Холодно, с затаенным вниманием глядел на Кошкина несколько мгновений, а потом расплылся в неискренней улыбке:
– Что ж мы на улице беседуем, господа? Где мои манеры? Пройдемте ко мне в кабинет, прошу.
Он сделал радушный жест рукой, приглашая идти вперед, а Кошкин успел бросить взгляд на Воробьева, мол, держи ухо востро.
От этого господина всего можно было ожидать, вплоть до засады в стенах дома, нападения исподтишка и отравленного кофе. Но револьвер Кошкина был при нем, как всегда. Воробьев держался напряженно, хмурился и не очень-то хотел поворачиваться спиною к Лезину – не выкинул бы чего от страха.
– Вы правы, господин Гутман жив, – продолжил Кошкин уже в кабинете, устроившись в том же кресле, где сидел когда-то, и помешивая ложечкой кофе. – Представьте себе, он недавно объявился в Петербурге, пришел в полицию сам и готов давать показания. У него есть некоторые интересные сведения. Уверяю вас, они и правда интересные и вполне способны доказать вашу, Григорий Осипович, вину.
Кошкин многозначительно хмыкнул и рискнул отпить кофе. Воробьев к чашке даже не прикоснулся и глядел на начальника с живым любопытством.

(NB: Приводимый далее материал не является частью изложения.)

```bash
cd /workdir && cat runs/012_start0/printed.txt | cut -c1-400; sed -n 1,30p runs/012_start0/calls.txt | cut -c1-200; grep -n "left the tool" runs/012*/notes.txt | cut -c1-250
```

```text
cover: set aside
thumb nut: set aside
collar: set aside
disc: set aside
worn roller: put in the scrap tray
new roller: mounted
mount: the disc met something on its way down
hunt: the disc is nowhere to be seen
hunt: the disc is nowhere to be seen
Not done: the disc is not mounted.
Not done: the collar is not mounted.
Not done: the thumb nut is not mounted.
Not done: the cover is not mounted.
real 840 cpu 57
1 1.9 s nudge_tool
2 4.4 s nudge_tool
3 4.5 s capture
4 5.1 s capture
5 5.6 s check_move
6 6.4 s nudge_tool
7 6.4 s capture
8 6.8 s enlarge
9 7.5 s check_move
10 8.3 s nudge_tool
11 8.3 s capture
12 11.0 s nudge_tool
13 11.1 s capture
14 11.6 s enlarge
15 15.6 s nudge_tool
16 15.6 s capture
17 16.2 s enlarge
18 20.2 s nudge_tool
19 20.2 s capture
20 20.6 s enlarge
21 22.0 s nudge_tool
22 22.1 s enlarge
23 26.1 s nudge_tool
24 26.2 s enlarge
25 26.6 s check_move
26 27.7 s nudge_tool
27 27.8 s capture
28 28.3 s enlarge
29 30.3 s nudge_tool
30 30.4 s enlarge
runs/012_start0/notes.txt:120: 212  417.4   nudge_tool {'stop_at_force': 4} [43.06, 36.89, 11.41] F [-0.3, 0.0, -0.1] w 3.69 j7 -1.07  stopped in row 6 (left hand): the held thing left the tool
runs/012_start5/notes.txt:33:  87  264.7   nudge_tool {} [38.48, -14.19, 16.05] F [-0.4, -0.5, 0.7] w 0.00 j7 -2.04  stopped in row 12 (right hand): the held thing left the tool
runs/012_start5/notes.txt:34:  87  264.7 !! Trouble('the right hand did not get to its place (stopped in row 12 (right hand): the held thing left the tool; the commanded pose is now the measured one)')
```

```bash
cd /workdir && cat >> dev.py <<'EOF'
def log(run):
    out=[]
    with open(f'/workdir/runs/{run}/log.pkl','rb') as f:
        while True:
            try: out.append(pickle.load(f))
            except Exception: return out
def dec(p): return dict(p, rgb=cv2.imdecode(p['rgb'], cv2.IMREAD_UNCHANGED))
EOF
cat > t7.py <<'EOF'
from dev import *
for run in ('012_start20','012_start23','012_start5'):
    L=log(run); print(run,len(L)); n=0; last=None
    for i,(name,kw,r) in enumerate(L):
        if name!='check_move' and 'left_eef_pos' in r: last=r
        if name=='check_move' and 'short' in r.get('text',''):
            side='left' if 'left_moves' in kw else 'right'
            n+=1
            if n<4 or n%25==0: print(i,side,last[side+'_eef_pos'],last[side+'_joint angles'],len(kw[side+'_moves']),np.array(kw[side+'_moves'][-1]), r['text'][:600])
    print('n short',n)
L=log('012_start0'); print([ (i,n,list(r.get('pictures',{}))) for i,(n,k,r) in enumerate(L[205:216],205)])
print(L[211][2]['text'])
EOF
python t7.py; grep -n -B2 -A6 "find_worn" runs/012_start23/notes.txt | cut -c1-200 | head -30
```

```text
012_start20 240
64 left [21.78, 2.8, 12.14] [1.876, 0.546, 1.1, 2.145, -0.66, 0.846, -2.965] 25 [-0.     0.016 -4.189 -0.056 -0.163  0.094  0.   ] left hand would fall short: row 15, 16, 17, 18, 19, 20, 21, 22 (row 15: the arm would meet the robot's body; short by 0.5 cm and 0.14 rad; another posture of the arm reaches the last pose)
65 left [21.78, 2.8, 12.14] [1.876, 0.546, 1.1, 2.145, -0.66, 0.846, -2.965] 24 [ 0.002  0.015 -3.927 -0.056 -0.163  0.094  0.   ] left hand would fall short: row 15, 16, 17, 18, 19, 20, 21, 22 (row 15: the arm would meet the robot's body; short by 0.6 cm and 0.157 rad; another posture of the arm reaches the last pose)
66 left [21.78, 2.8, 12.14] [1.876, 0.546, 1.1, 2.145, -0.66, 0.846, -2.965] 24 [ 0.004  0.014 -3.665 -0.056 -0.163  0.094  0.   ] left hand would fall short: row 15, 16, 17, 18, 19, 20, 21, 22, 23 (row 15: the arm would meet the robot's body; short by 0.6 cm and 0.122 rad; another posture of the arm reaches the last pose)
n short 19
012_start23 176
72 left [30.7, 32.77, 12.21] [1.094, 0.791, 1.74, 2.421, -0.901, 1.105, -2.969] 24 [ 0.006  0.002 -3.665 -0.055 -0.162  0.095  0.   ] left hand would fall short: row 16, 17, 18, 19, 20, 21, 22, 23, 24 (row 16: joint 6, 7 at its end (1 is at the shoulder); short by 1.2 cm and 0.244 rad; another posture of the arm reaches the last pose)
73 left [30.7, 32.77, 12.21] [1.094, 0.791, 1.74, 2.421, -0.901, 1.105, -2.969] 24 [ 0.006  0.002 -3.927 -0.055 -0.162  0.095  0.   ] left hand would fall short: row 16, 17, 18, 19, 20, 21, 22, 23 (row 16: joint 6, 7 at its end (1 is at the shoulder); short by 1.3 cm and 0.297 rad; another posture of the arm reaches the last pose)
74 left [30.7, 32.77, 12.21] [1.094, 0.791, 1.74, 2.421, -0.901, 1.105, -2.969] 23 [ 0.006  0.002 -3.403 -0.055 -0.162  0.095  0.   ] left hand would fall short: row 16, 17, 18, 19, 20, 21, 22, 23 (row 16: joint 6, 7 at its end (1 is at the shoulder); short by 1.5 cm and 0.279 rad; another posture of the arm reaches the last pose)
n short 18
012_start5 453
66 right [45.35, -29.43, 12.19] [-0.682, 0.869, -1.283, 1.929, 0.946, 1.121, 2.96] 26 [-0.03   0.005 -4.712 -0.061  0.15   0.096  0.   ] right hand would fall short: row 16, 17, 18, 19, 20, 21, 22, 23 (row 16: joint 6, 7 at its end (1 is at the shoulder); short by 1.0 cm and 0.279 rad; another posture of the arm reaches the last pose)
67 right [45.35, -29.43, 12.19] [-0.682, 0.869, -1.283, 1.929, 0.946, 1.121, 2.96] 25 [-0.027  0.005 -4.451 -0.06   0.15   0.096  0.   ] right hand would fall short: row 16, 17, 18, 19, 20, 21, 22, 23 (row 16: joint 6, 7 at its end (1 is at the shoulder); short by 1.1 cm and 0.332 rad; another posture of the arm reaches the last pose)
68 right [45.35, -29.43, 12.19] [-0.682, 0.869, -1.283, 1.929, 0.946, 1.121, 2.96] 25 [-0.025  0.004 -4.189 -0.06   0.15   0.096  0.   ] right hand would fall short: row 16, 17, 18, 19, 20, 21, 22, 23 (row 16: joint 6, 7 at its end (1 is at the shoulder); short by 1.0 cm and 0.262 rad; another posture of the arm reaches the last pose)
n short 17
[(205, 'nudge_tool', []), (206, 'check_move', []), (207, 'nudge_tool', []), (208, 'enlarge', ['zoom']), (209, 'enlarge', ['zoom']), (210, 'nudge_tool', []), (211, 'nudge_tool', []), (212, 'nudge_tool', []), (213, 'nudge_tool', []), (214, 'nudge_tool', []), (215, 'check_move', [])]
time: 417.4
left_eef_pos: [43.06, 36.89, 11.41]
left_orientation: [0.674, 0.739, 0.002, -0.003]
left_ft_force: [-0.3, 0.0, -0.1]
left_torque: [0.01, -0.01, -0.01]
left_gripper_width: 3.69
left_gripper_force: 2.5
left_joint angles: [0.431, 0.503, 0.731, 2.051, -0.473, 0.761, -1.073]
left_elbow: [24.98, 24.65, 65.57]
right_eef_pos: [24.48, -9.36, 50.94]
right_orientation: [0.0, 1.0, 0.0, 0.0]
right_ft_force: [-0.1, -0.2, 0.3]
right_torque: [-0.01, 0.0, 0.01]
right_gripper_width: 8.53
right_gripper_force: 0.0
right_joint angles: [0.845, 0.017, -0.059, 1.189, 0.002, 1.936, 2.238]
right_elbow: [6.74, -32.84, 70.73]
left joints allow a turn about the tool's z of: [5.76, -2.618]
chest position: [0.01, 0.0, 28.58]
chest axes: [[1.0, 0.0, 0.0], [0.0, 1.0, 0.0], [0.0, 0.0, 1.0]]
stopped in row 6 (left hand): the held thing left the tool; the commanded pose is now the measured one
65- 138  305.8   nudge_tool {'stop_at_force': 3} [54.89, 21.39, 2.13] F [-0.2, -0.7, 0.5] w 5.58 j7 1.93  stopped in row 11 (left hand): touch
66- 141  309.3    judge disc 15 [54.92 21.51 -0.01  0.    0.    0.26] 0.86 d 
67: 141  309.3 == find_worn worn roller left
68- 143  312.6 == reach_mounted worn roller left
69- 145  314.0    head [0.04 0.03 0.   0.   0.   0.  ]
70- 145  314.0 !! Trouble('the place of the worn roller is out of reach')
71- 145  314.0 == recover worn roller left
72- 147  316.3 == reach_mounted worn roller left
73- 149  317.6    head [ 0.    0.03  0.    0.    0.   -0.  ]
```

Кошкин пока и сам не знал, к чему приведет его откровенная ложь. Удачей было уже то, что Лезин поверил, будто Гутман жив, и факт этот его точно заинтересовал. Гутман ведь и правда мог много чего рассказать – в теории.
Но Кошкин как будто ошибся.
– Боюсь, вы откровенно блефуете, – прищурился Лезин, глядя на него через стол. – Вы, Степан Егорович, выходит, и половины не знаете всей правды о том, что случилось на даче Глебова тогда. Иначе бы вам в голову не пришло обвинять меня.
Еще немного подумав, Лезин вдруг откинулся на спинку и резко отворил ящик стола. Воробьев дернулся – и в то же мгновение в руке протеже блеснул револьвер. Хорошая реакция. Только Лезин извлек из ящика всего лишь большой плотный конверт. Довольно потрепанный. И со вздохом повертел в руках.
Револьвера он не увидел из-за стола, слава Богу, а Воробьева Кошкин наградил тяжелым взглядом. Протеже густо покраснел и спрятал оружие.
– Право, не знаю, зачем я это делаю… – вздохнул Лезин, кажется всерьез. – Наверное потому, что мне невыносимо думать, что кто-то всерьез обвиняет меня в убийстве Розы. Ведь вы не только убийство актрисы хотите мне приписать, не так ли? Она была необыкновенной… Роза. Такой чистоты и искренности, мягкости и наивности я в ни в одной девушке не видел ни до нее, ни после. Я не святой, уж точно, но у меня бы рука не поднялась причинить ей зло. Что касается Гутмана и Глебова, – он тяжело поглядел на Кошкина, – эти двое получили то, что и заслуживали. Один всю жизнь провел на каторге и, думается мне, там и скончался, а второй до последнего дня мучился осознанием вины за убийство Журавлевой. Хотя он не убивал ее, конечно. Ни нарочно, ни нечаянно. Вот Глебов удивился бы, узнав правду!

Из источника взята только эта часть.